Have you ever been victim to your emotions when it comes to making decisions to buying things? Come on be honest. You know you have. It happens to us people all the time.
Picture this: You meet with some of your girlfriends for lunch. One of them (Suzi) shows up dressed to the nines with the most beautiful pair of Louboutin red bottom shoes and a gorgeous new Louis Vuitton purse.
You and the rest of your girlfriends go gaga over them and inside you feel the rush of instant envy and perhaps even a bit of jealousy. Those are emotions.
You know what I’m talking about!
Then, soon after, you’re out shopping for groceries and decide to take a break and stop by the mall while you’re out. And as you stroll through the mall you spot them, a beautiful pair of red bottoms even more beautiful than those Suzi wore and the same brand.
They just happen to be on sale for 35% less and today is the last day of the discount.
You know you can’t spare the funds right now but suddenly you have to have those shoes. You think about how great you would look in them and how Suzi and your other girlfriends would go gaga over you with these as they did with her.
You rationalize how you could postpone the payment of a couple of bills for now and take advantage of this sale and… the next thing you know you’re walking out of the store with those shoes.
Well, you just made a purchase because of emotion.
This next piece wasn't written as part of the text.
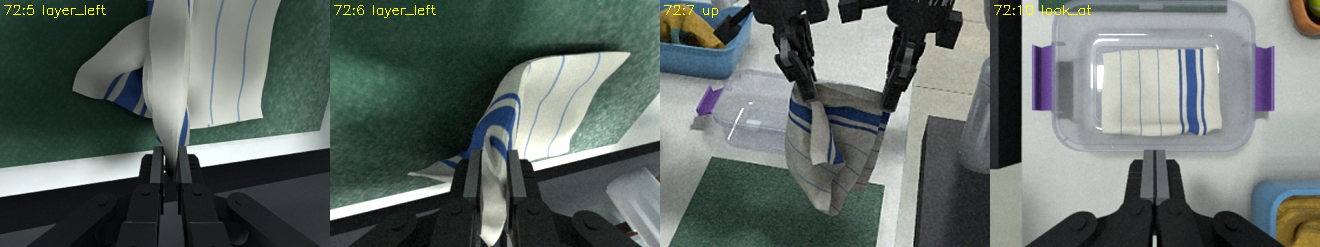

Logic went out the window and you rationalized that it was okay because you’d catch up on the bills later. After all, they gave you a flexible payment plan.
Men are no different. We buy stuff knowing we don’t need it but we want it because we think it might make us look better than the other fellow or we think it will give us an advantage over the competition that’s vying for the same female we are interested in.
Greed, envy, jealously, love, hate, anger, empathy, and many other emotions are powerful drivers used to make choices.
Human beings are emotional creatures and most of our choices are made based on emotions, not logic.
Understanding this fact is a powerful tool in a marketer’s hand. It is especially powerful and persuasive when it comes to creating content for copywriting, email campaigns, blog article preparation, social media marketing, and the like.
The best online content is that which elicits emotion. It causes readers to feel something. Not only does this create a powerful bond between a content brand and its fan base, but it also leads to viral sharing, which is the dream of all content marketers.
Some of the best ways to use emotion to create a positive impression and generate sales conversion with content marketing are outlined below.
Keep It Positive
Common knowledge tells us that positive content gets more shares. It makes sense if you think about it: The most shared content is that which is humorous or awe-inspiring.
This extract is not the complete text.